As there is often no objective standard for regulations meeting theoretical cost-benefit analysis thresholds, so too the HHS Secretary has near-total discretion to claim use of proper considerations in price negotiations. Yet the dictates of the secretary’s published prices are anything but discretionary. They carry the weight of the government’s iron fist.
The excise tax in the “Inflation Reduction Act” will either force a doubling of prices or something far worse. The exact amount depends on the baseline, which is not clearly defined in IRS rulemaking. If a company charges $100 for a drug, the IRS could interpret the baseline as $100, with the company adding the $95 excise tax for a total price of $195. It could also interpret the baseline as the $100, with the government taking $95 and the company receiving only $5.
Given the amount of power delegated to the agency, is it any surprise to see the drug companies bow and scrape before the clenched fist of HHS?
Faced with such a Stalinistic approach, companies will be less inclined to invest in research and development that will lead to tomorrow’s breakthrough medicines. These are for-profit companies, whose employees and executives will put their talent and skills to work elsewhere if their effort is not properly compensated. That is basic economics.
More than 40 organizations wrote House Speaker Mike Johnson (R-La.) and Senate Republican Leader Mitch McConnell (R-Ky.) in late June, urging market-based reforms to this terrible policy. Senate Majority Leader Chuck Schumer responded that same day, “Make no mistake — MAGA Republicans want you to pay more for your prescription drugs. We won’t let it happen.”

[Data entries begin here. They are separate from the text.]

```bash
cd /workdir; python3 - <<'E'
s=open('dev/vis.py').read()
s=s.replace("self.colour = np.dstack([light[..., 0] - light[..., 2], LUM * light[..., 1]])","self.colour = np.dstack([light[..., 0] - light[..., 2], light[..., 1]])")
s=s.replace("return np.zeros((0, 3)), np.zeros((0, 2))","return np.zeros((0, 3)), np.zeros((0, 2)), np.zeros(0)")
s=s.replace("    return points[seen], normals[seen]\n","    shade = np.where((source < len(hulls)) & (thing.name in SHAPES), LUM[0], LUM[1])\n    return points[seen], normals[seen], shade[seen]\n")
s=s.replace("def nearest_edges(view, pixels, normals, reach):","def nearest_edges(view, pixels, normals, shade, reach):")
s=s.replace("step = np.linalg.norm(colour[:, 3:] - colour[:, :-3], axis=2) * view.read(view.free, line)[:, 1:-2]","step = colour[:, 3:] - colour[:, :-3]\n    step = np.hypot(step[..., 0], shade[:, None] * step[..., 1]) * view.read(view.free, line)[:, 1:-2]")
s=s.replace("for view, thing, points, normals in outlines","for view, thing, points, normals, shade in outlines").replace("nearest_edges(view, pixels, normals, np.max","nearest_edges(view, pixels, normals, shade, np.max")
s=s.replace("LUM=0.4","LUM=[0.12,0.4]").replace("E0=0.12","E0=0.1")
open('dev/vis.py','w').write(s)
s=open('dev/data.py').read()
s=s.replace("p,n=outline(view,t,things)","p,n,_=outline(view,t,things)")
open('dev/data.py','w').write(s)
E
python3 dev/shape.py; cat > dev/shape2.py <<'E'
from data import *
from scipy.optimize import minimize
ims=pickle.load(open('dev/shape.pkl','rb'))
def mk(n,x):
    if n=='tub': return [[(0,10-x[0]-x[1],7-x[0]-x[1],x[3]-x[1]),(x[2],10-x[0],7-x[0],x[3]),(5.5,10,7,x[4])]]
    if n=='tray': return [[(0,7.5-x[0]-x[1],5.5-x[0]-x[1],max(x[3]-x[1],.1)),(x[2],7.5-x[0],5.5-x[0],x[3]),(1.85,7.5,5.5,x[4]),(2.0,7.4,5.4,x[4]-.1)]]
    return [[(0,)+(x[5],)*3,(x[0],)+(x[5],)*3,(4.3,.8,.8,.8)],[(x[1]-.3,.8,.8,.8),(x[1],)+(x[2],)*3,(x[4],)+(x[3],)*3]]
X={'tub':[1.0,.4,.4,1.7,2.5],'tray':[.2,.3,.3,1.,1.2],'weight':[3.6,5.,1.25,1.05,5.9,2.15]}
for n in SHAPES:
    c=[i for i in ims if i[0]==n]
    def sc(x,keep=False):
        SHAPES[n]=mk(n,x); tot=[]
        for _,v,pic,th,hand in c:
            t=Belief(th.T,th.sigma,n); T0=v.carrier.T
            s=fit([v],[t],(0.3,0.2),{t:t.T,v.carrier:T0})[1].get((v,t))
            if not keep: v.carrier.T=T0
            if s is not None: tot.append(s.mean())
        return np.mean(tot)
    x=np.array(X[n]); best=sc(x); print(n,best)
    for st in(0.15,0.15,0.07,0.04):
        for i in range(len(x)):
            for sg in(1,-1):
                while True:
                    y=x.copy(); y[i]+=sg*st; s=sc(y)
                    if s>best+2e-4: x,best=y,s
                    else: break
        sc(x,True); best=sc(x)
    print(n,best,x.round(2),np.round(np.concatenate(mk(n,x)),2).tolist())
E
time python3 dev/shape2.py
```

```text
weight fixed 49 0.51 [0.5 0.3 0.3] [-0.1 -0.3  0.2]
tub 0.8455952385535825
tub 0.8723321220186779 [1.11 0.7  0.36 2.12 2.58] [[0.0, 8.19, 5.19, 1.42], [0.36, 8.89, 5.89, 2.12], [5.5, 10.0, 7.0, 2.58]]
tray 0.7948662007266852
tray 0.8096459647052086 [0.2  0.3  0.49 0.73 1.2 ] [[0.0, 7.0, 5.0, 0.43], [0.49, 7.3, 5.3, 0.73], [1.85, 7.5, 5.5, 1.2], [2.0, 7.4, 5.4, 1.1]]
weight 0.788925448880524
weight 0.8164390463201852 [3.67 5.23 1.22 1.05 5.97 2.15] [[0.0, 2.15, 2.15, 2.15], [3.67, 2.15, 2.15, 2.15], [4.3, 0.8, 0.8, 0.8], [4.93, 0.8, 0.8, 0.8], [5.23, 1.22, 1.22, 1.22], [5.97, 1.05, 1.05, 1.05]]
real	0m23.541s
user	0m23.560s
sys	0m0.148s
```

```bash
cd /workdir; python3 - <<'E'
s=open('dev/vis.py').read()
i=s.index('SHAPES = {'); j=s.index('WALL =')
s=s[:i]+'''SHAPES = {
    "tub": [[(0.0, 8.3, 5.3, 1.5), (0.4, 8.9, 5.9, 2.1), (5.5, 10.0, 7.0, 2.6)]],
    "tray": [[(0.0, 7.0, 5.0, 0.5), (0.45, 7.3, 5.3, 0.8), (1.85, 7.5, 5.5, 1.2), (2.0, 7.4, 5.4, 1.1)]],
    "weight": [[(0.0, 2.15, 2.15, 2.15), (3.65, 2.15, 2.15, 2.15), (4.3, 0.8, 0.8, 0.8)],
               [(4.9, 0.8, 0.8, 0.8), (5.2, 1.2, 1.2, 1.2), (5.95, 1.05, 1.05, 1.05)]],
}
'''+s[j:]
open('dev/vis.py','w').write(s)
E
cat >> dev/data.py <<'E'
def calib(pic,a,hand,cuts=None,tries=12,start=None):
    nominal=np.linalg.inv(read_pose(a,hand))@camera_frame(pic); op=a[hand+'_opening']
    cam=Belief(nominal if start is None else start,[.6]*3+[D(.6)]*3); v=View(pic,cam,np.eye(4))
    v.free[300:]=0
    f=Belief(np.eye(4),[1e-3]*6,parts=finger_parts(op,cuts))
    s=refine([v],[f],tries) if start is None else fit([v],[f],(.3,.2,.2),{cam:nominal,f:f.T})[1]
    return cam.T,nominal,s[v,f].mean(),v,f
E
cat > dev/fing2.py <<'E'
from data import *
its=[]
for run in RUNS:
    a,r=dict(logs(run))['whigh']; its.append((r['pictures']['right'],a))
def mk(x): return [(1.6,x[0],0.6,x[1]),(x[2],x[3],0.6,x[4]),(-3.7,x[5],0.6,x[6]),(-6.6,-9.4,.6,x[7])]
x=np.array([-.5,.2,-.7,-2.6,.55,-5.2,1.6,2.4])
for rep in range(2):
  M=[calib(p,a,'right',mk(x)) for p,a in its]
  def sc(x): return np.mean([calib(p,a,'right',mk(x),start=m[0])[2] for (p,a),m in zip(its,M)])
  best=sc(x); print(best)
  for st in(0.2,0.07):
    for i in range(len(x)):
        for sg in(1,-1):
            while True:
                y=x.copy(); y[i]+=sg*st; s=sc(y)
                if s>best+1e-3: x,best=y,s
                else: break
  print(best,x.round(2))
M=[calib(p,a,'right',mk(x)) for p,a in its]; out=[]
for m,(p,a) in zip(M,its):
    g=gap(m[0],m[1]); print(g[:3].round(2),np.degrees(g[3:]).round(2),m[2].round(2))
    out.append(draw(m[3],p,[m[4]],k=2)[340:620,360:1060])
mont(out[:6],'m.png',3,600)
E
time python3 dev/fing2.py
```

Neither the use of scare-words like “MAGA,” nor the radical progressive pushback to the letter are surprising. However, the harm this policy will cause cannot be ignored.
Certainly, pharmaceutical companies are worthy of scrutiny on many levels. Seniors and all Americans need market-oriented reforms that lower drug prices and hold pharmaceutical companies accountable for their failings. Such reforms would reduce prices, avoid drug shortages, and encourage continuing development of tomorrow’s groundbreaking medicines.
This is an important battle for the future of our country. The clock is ticking. Harris, enabled by a sympathetic left-leaning media, thinks she has a winning issue here, but it could be turned to her disadvantage.
The Trump campaign needs to double-down on connecting the inflation, from which we all suffer, back to left-wing Democratic policies that have characterized the Biden-Harris administration. The result would be both a winning message for the Trump-Vance ticket and a relatively easy early win in the next Trump administration.
Doug Branch is the principal of Phronesis Insights.